The definition of cybercrime is blurred and country-specific. Generally, it covers cyber-dependent crimes like network intrusion, but it can also encompass cyber-enabled crimes or crimes that yield digital evidence. With technology now interwoven into the fabric of our lives, cybercrime is becoming simply ‘crime.’
Besides birthing cybercrime, new technologies allow pre-existing crimes like fraud to be committed in new ways, making criminal investigations more complex across four areas: how crimes are committed, how evidence is gathered and presented, and how offences should be prosecuted.
Tech-Enabled Wrongdoing
Where a criminal could traditionally be identified via forensic evidence, witness accounts and later, DNA evidence, cybercrimes can be perpetrated anonymously, making it harder for criminal investigators to identify those responsible.
“It is difficult to place a suspect behind the keyboard,” Jacob Ruiz, administrative bureau major at Osceola County Sheriff’s Office, Florida, tells Infosecurity.
Alex Guirakhoo, strategy and research analyst at Digital Shadows, adds: “The Tor network allows many cyber-criminals to operate with a base level of anonymity, which can be further enhanced by taking specific behavioral steps online to not expose their identity.”
Pinning cybercrimes to suspects is made even harder by criminals who impersonate the modus operandi of another criminal, threat group or country to provoke misattribution.
The speed at which cybercrimes and cyber-enabled crimes are committed makes it hard to catch criminals red-handed.

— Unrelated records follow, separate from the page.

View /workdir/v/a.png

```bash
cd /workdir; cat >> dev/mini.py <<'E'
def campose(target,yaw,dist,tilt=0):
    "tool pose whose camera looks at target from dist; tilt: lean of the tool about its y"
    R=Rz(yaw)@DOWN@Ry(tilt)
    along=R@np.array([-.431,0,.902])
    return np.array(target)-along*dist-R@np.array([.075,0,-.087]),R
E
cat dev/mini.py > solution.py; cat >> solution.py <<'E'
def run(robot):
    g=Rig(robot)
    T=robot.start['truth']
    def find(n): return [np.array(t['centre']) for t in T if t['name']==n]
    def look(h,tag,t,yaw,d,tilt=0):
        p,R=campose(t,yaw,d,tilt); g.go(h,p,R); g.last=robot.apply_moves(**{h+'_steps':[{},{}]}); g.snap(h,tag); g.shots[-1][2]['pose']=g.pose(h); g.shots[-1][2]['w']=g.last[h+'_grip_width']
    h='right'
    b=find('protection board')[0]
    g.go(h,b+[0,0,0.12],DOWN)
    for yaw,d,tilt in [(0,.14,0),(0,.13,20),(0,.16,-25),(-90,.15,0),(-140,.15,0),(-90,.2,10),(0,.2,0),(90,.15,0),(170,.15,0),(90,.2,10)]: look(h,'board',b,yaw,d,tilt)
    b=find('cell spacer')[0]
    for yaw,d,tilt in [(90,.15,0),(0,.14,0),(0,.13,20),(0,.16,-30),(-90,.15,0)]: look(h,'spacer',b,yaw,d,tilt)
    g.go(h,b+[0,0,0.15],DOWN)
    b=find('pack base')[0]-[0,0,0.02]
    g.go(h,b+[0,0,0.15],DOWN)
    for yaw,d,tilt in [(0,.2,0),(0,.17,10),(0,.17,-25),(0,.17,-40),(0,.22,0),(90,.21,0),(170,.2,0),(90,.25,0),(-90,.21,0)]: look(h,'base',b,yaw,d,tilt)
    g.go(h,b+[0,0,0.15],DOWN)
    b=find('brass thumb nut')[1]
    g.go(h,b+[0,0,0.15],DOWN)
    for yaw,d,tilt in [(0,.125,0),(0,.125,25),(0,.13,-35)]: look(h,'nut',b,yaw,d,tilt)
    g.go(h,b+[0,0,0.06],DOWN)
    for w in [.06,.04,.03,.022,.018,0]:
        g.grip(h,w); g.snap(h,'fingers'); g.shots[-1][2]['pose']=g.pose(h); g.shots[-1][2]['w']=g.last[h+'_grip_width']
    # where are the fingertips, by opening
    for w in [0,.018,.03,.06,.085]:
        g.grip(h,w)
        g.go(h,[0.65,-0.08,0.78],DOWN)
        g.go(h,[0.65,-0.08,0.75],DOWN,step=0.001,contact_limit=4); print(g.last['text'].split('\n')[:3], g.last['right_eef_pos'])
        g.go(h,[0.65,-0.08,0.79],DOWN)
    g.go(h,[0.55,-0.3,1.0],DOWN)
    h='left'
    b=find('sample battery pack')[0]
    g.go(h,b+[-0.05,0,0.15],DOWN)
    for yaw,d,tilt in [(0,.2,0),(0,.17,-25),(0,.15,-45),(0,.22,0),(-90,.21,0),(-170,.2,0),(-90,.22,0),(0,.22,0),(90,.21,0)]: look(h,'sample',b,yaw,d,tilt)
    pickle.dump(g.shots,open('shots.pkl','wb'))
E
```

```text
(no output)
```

Thieves can steal $45m from an ATM in a few hours in a cyber-bank heist, while it takes on average just three seconds for executed ransomware to start encrypting files.
However, a bigger headache for investigators of cybercrime is the lack of geographical and geopolitical boundaries.
An INTERPOL spokesperson tells Infosecurity: “National borders do not constrain cybercrime or cyber-criminals, yet police still have to work within these borders.”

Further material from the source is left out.